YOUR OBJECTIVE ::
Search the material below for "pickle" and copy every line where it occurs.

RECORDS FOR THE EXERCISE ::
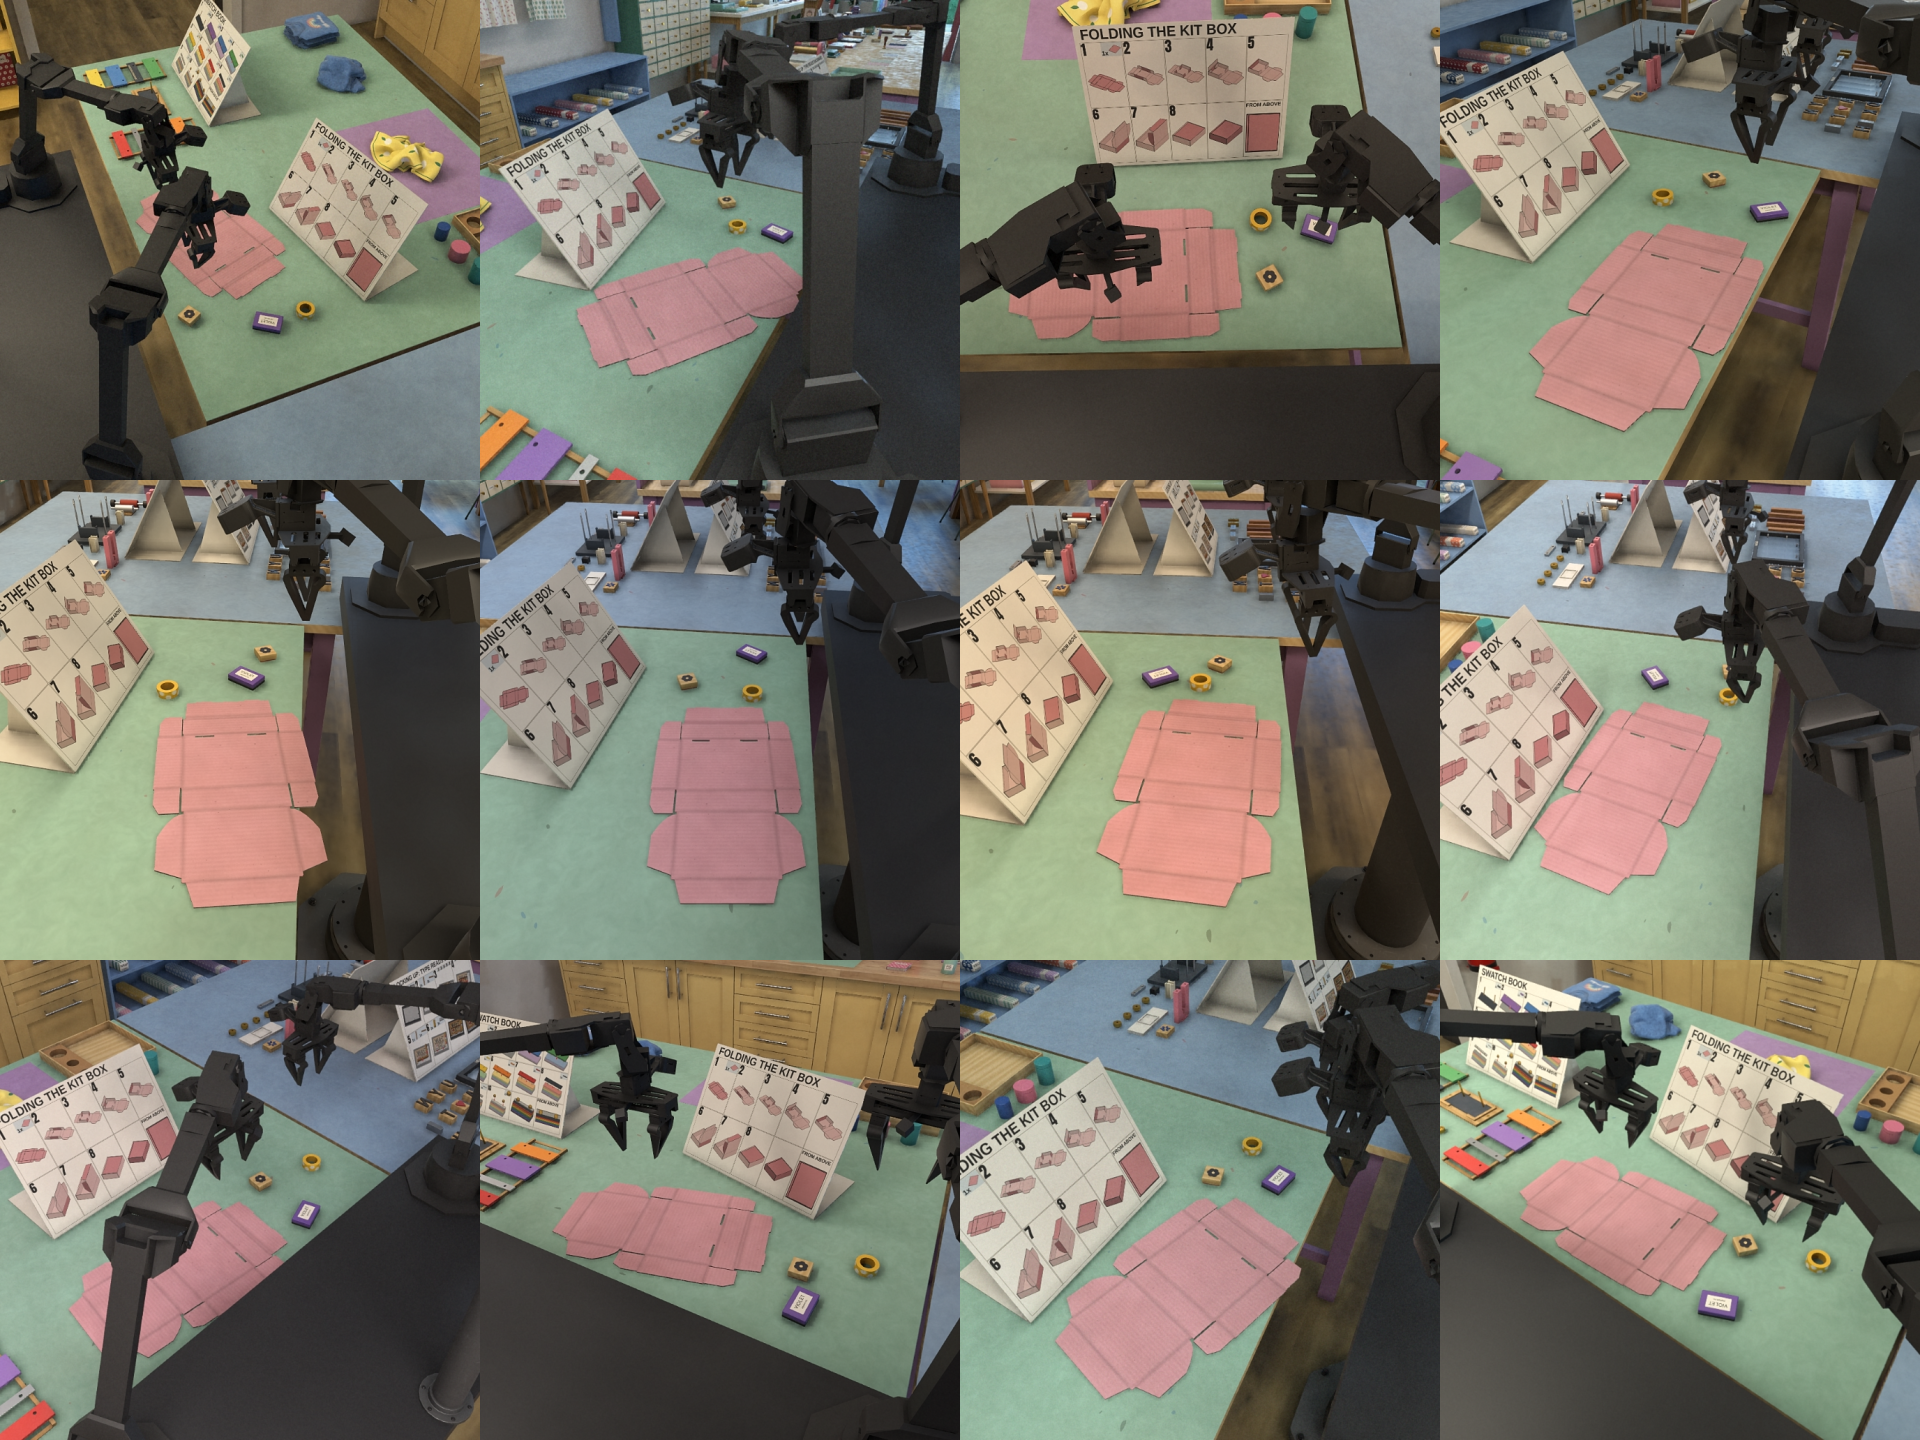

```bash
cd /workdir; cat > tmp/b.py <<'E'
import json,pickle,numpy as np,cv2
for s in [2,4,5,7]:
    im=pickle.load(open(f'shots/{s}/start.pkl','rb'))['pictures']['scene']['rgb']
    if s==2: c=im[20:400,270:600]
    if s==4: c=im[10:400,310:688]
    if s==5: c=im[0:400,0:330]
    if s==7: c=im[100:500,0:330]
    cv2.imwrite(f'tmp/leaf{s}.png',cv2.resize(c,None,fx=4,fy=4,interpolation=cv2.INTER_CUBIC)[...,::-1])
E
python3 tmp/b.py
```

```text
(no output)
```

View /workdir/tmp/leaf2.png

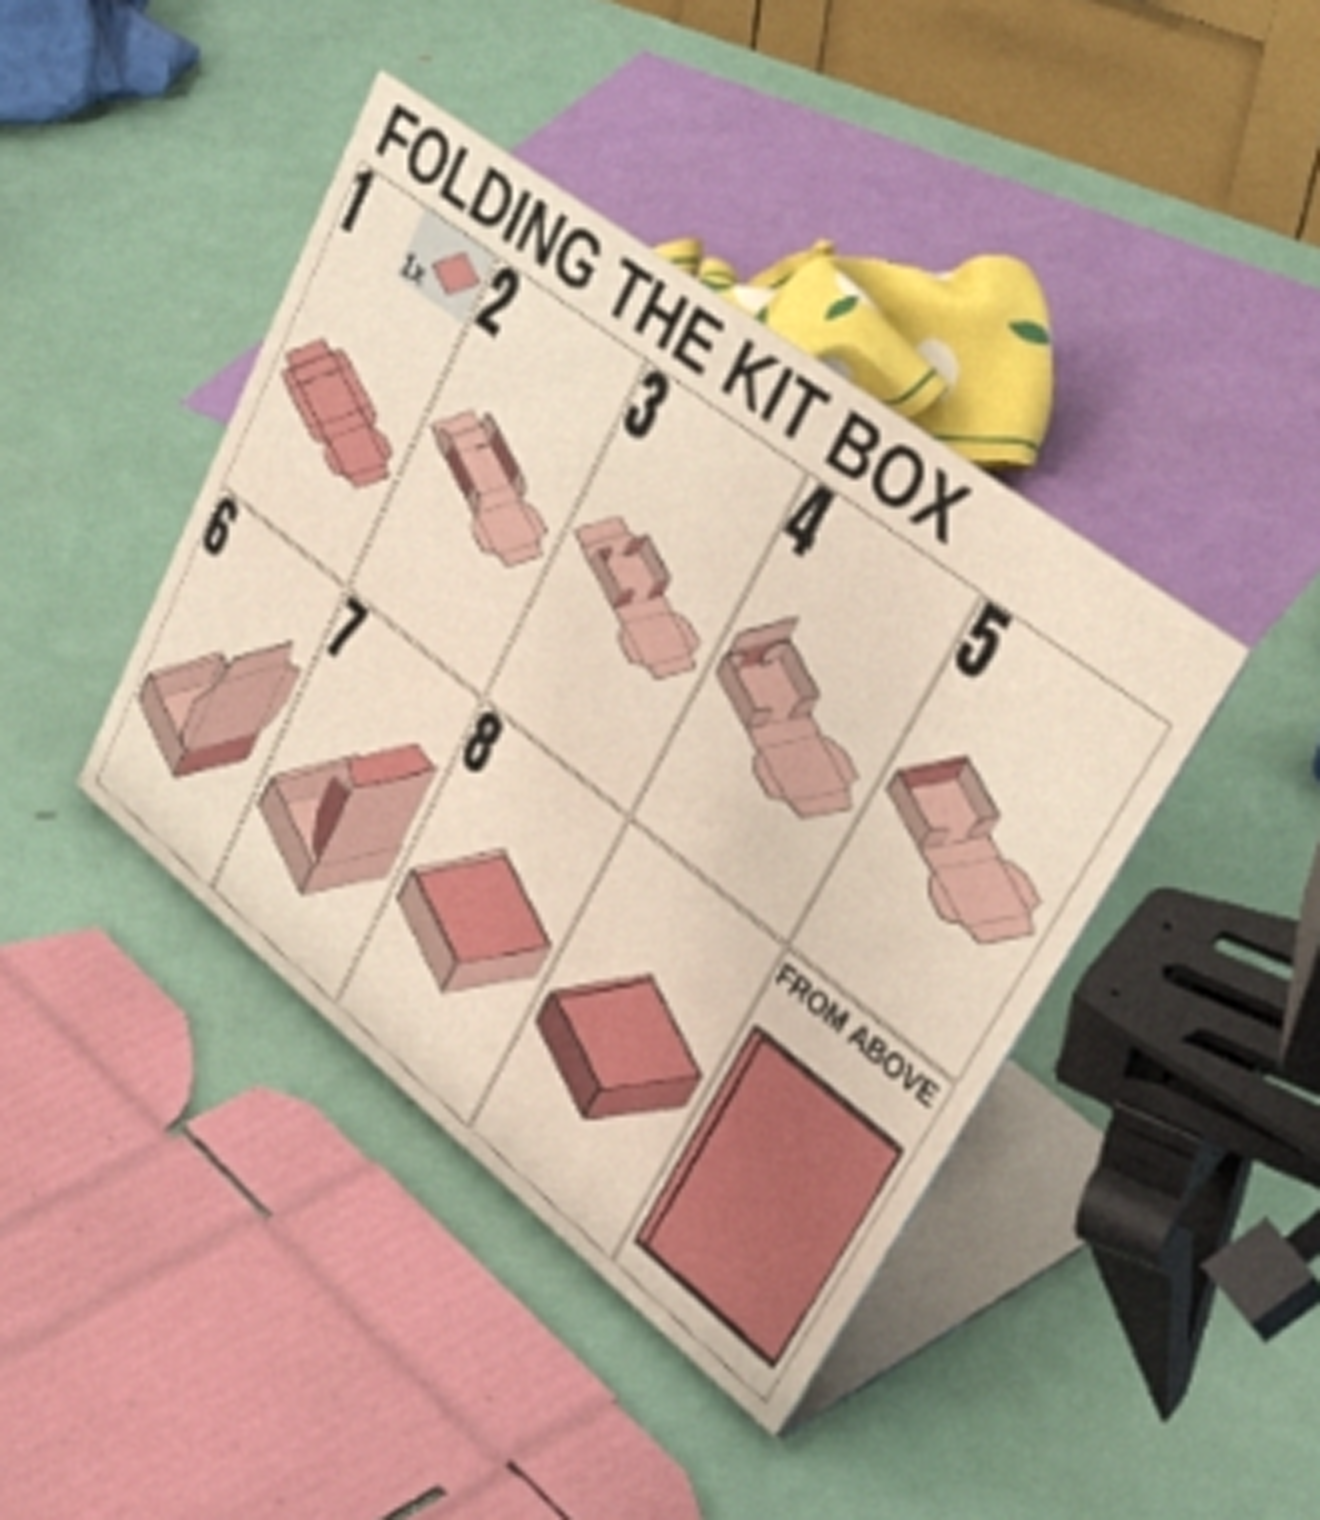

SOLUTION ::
import json,pickle,numpy as np,cv2
    im=pickle.load(open(f'shots/{s}/start.pkl','rb'))['pictures']['scene']['rgb']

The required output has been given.